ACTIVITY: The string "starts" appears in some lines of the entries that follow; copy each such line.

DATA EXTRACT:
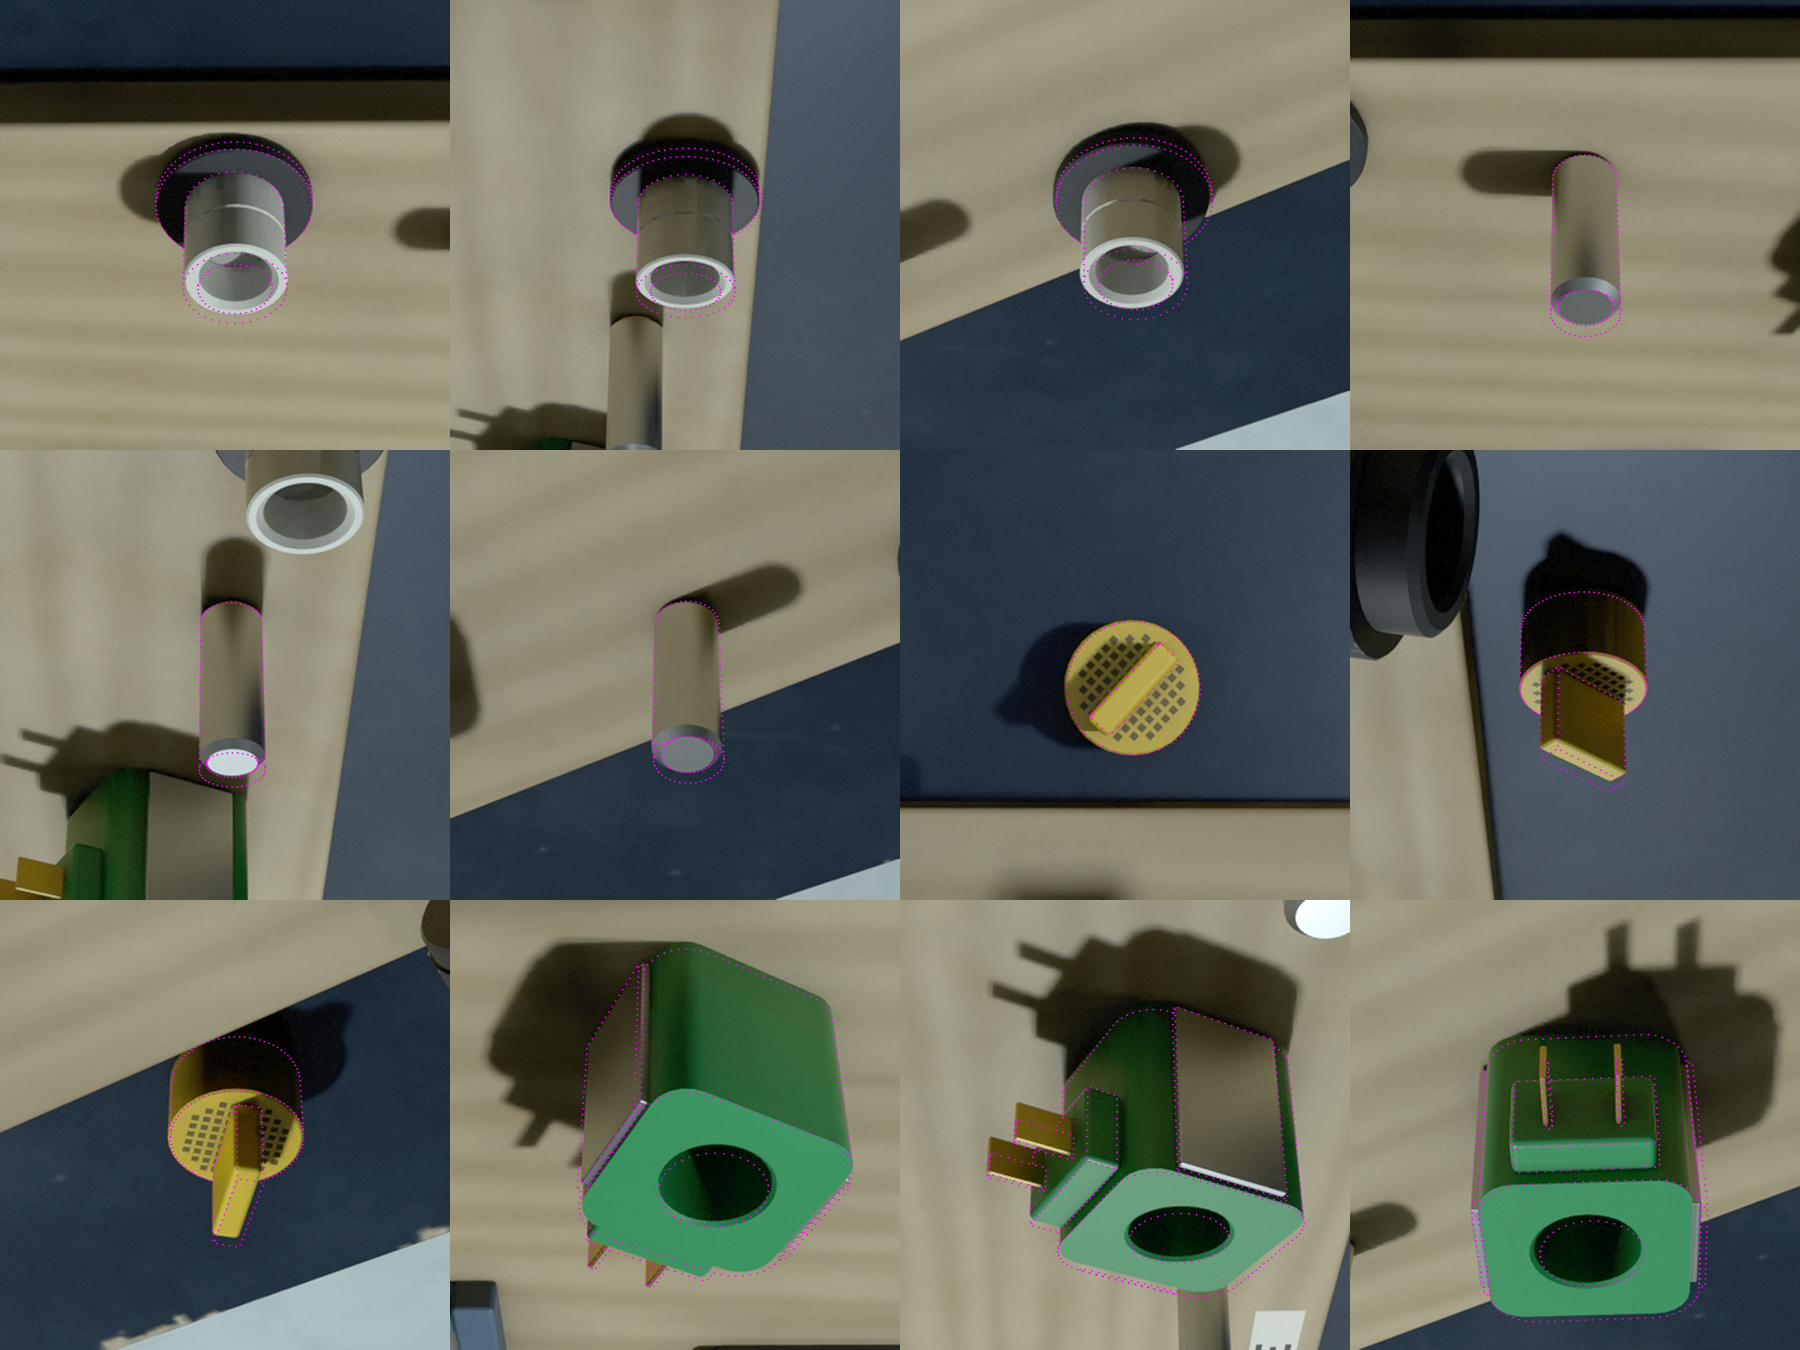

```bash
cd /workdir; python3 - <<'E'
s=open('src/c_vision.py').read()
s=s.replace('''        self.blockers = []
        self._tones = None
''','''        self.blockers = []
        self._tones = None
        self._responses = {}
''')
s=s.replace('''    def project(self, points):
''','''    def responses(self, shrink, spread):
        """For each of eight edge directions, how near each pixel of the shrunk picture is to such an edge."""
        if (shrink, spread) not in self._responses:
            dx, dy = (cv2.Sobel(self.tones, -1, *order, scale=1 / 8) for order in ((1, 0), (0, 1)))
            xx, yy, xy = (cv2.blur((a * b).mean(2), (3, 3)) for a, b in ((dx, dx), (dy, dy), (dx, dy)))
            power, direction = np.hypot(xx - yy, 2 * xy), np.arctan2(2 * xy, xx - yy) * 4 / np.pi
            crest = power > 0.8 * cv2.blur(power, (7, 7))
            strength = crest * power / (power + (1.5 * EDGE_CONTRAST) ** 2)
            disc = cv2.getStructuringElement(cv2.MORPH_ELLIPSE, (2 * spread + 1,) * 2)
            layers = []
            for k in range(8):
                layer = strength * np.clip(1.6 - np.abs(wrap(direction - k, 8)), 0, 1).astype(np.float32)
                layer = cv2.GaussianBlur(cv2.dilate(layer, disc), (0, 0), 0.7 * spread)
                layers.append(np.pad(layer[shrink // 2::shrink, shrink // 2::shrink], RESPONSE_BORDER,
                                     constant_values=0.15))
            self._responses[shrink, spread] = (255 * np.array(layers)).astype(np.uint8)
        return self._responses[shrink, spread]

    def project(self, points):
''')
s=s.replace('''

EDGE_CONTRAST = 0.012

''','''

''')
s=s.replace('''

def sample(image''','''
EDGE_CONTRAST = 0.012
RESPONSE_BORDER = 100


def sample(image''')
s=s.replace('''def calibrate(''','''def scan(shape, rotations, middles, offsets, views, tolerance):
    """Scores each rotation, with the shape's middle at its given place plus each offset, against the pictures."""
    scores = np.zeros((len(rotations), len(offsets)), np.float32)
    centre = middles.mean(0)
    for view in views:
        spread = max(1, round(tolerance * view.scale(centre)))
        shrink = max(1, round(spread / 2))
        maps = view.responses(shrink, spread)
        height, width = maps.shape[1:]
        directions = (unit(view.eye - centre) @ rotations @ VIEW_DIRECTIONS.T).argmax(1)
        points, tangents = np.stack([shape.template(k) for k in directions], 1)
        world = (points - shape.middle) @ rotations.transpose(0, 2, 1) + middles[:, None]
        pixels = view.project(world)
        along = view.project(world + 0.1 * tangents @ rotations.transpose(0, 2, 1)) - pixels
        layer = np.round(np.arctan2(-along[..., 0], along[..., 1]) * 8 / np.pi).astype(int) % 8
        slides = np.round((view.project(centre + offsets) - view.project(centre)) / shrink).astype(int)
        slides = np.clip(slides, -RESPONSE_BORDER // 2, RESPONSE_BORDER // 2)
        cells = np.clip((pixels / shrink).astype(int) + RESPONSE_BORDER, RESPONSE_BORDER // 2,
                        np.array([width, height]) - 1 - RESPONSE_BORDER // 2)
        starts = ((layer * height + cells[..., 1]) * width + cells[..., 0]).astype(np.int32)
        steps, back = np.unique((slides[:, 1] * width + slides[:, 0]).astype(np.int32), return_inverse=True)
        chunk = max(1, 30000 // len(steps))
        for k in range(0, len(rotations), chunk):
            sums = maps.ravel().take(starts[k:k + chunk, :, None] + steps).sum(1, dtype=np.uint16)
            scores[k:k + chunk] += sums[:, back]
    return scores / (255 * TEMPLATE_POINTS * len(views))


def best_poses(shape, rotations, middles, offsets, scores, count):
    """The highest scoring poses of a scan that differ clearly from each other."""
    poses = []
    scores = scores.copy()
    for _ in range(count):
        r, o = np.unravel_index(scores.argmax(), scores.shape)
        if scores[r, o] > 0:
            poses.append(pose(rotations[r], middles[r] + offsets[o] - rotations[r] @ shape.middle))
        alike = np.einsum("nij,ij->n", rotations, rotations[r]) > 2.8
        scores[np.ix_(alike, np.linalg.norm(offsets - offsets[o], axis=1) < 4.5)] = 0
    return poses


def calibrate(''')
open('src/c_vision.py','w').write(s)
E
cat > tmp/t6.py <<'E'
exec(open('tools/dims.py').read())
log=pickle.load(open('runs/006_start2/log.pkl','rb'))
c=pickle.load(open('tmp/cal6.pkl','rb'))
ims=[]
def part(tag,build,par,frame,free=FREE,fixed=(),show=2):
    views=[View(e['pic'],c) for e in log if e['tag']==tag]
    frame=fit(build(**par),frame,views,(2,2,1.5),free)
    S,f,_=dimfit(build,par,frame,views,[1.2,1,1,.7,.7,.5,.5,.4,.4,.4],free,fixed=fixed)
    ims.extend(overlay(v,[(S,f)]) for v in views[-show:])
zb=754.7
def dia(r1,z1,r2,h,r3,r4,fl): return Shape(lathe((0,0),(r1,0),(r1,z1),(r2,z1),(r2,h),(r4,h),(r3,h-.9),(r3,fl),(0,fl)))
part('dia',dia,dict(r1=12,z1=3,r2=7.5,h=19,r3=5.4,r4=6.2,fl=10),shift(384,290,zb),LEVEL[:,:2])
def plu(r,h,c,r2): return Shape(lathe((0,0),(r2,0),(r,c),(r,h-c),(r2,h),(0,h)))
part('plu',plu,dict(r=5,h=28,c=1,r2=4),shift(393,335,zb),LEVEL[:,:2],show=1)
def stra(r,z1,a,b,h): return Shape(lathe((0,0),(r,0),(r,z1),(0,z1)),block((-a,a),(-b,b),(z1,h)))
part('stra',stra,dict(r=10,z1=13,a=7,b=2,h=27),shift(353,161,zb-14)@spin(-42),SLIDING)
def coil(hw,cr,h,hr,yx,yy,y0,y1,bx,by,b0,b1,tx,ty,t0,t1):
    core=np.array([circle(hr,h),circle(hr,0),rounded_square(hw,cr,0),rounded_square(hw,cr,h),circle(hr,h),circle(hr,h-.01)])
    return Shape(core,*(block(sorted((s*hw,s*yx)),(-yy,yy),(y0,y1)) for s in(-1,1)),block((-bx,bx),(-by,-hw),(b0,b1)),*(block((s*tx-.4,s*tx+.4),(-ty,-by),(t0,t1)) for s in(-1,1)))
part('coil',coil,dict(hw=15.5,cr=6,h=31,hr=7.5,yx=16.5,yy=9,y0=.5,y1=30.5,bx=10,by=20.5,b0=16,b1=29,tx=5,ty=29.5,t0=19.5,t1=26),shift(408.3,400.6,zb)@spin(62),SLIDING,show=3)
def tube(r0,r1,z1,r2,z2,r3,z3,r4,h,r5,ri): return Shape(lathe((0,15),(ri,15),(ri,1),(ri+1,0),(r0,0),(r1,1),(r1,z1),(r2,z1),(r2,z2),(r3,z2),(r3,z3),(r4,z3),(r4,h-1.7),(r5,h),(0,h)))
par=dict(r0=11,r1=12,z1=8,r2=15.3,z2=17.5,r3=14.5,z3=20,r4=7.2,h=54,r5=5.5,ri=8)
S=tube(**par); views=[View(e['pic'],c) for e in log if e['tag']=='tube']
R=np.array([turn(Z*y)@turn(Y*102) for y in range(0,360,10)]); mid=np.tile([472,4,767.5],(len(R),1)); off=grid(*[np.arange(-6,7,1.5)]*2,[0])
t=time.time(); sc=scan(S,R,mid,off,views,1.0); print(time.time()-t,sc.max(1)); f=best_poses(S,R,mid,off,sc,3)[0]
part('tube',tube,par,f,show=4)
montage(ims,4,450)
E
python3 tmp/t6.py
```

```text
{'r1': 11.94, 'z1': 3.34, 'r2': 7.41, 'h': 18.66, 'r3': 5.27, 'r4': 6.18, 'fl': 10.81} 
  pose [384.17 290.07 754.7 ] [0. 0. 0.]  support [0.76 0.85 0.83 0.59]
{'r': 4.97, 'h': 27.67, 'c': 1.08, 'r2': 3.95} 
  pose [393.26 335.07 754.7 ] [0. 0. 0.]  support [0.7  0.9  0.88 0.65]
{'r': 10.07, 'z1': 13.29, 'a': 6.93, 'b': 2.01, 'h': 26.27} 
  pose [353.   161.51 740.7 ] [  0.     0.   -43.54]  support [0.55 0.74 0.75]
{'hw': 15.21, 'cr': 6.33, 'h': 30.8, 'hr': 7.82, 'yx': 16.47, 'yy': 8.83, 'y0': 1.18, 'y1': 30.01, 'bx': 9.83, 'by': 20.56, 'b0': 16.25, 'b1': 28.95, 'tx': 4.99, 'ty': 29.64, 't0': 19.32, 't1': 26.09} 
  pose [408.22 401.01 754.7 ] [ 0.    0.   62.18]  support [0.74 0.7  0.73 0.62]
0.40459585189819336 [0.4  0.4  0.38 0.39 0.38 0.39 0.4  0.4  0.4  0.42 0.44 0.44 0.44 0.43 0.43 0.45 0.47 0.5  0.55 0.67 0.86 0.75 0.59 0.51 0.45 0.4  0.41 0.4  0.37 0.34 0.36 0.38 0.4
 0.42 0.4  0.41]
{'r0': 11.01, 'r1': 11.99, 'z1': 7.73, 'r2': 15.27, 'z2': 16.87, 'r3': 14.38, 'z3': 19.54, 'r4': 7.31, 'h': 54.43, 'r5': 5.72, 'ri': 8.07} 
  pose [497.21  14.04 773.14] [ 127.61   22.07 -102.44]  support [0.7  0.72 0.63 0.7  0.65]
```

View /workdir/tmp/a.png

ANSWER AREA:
        starts = ((layer * height + cells[..., 1]) * width + cells[..., 0]).astype(np.int32)
            sums = maps.ravel().take(starts[k:k + chunk, :, None] + steps).sum(1, dtype=np.uint16)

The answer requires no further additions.